Так вот, тысячу, а то и больше наших солдат фашисты согнали в Старую долину, окруженную войсками Хёффле. И ликвидируют их. Они избрали самый зверский способ: с сегодняшнего дня, точнее, с сегодняшнего утра бомбят их регулярно через каждые три часа. Используют всего один «Хейнкель-111», больше для этой цели у них, вероятно, самолетов нет. Может, один и тот же «хейнкель» используют умышленно. Может, и такие длительные интервалы тоже умышленны. С бомбами они сбрасывают листовки с призывом сдаваться. Обещают солдатам беспрепятственное возвращение домой. Вот и представь, какая там обстановка. Речь идет о том, чтобы этой ночью мы попытались вывести наших из долины. Пробиться к ним нам не удается, для прорыва у нас нет ни людей, ни огневой силы. Попытки солдат вырваться из долины провалились — слишком очевидный маневр. Они внизу, немцы над ними. Лишь нескольким удалось прорваться, двое из них у нас в штабе. Теперь ты знаешь все.
Он судорожно затянулся.
Ты из этих краев, тебе знакомы каждый овражек, тропка, скала, дерево. Говорят — даже подземные ходы между пещерами.
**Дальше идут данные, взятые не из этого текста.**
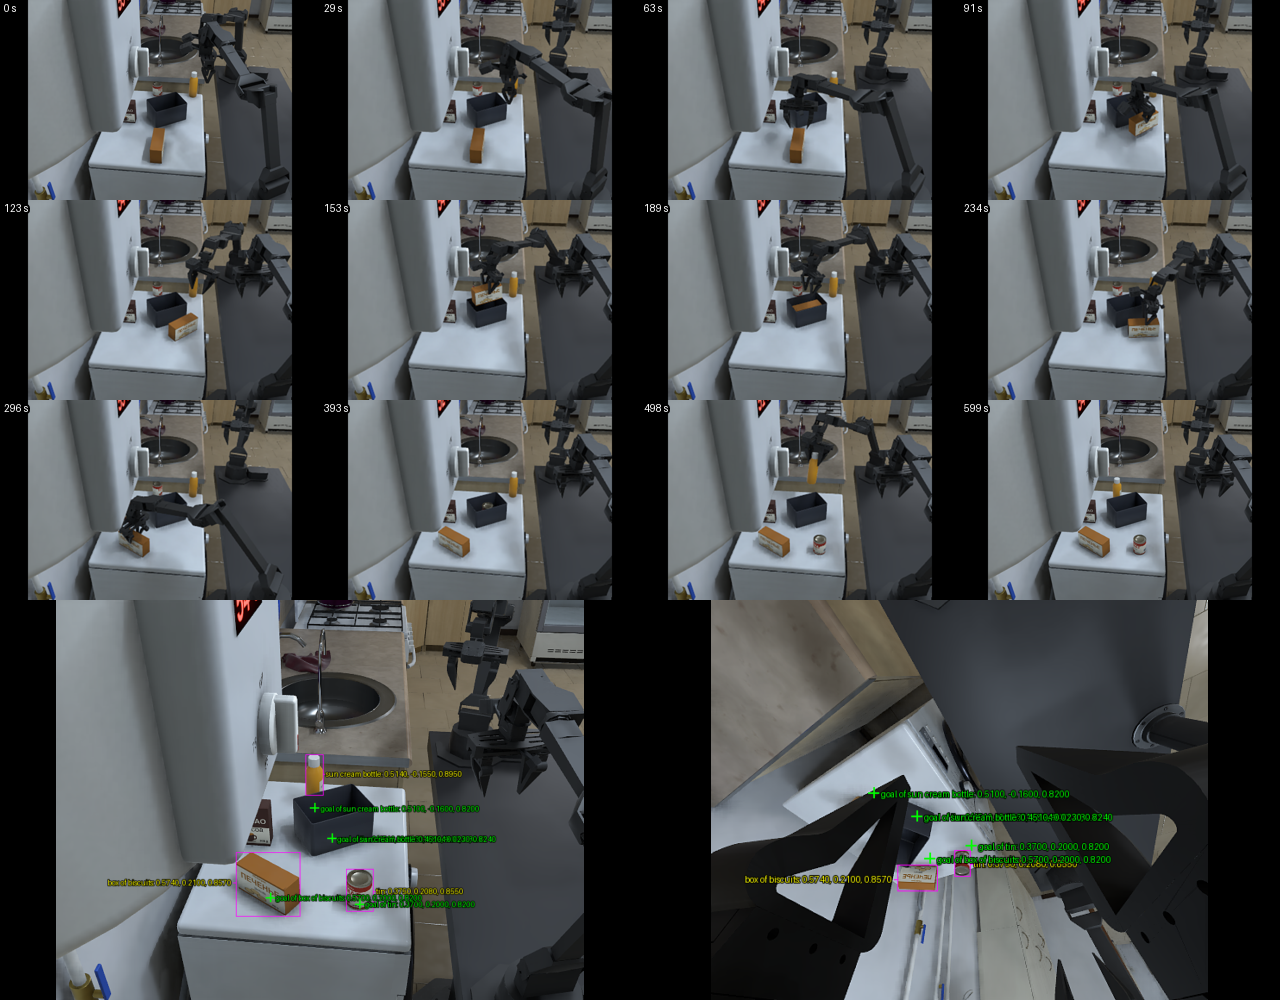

В руках у него появилась карта местности, он разостлал ее на земле, ткнул в одну точку и сказал:
Речка теряется вот здесь.
Он провел пальцем по путанице зеленых пятен разных оттенков и множества линий, значение которых Грнко не понимал.
Она пробивается вот здесь, видишь, совсем на другом склоне, в другой долине. Тут Яловянка, он показал пальцем, и тут Яловянка, он передвинул палец несколько дальше и продолжал, глядя на Грнко. А что между? Что между этими двумя точками? Высота 1109, возвышенность шириной по меньшей мере в восемьсот-девятьсот метров.
Он снова глубоко затянулся, дым выпустил на карту, откуда тот сполз в сырую траву. Затем капитан встал, сложил карту и спрятал ее в планшет. Выплюнув окурок, раздавил его носком сапога.
Теперь очередь за тобой. Мы надеемся на тебя. Солдаты в Старой долине тебя ждут. Их жизнь в твоих руках. Отбери ребят — отделение или взвод — и иди.
Галагия глядел на обоих, Грнко — ни на кого. Он теребил густую бороду, смотрел в землю, на карту, в пространство. Минуту спустя поглядел в карие глаза капитана. И начал:
Антон, это мой старший брат, погиб в концлагере. У него худая малокровная жена и семеро ребятишек, у которых, как назло, нормальные человеческие животы. Жена и дети осиротели. Это начало. У Рудо — четверо. Рудо тот, который был с нами и теперь лежит там — он кивнул головой в сторону замка. Это продолжение.
Грнко глубоко вздохнул.
И еще я. Тоже с четырьмя. Четверо своих, семеро Антоновых, всего одиннадцать. Похоже, что нынче их станет пятнадцать. Дело серьезное. Посерьезнее, чем, наверно, вы думаете. Для меня, конечно.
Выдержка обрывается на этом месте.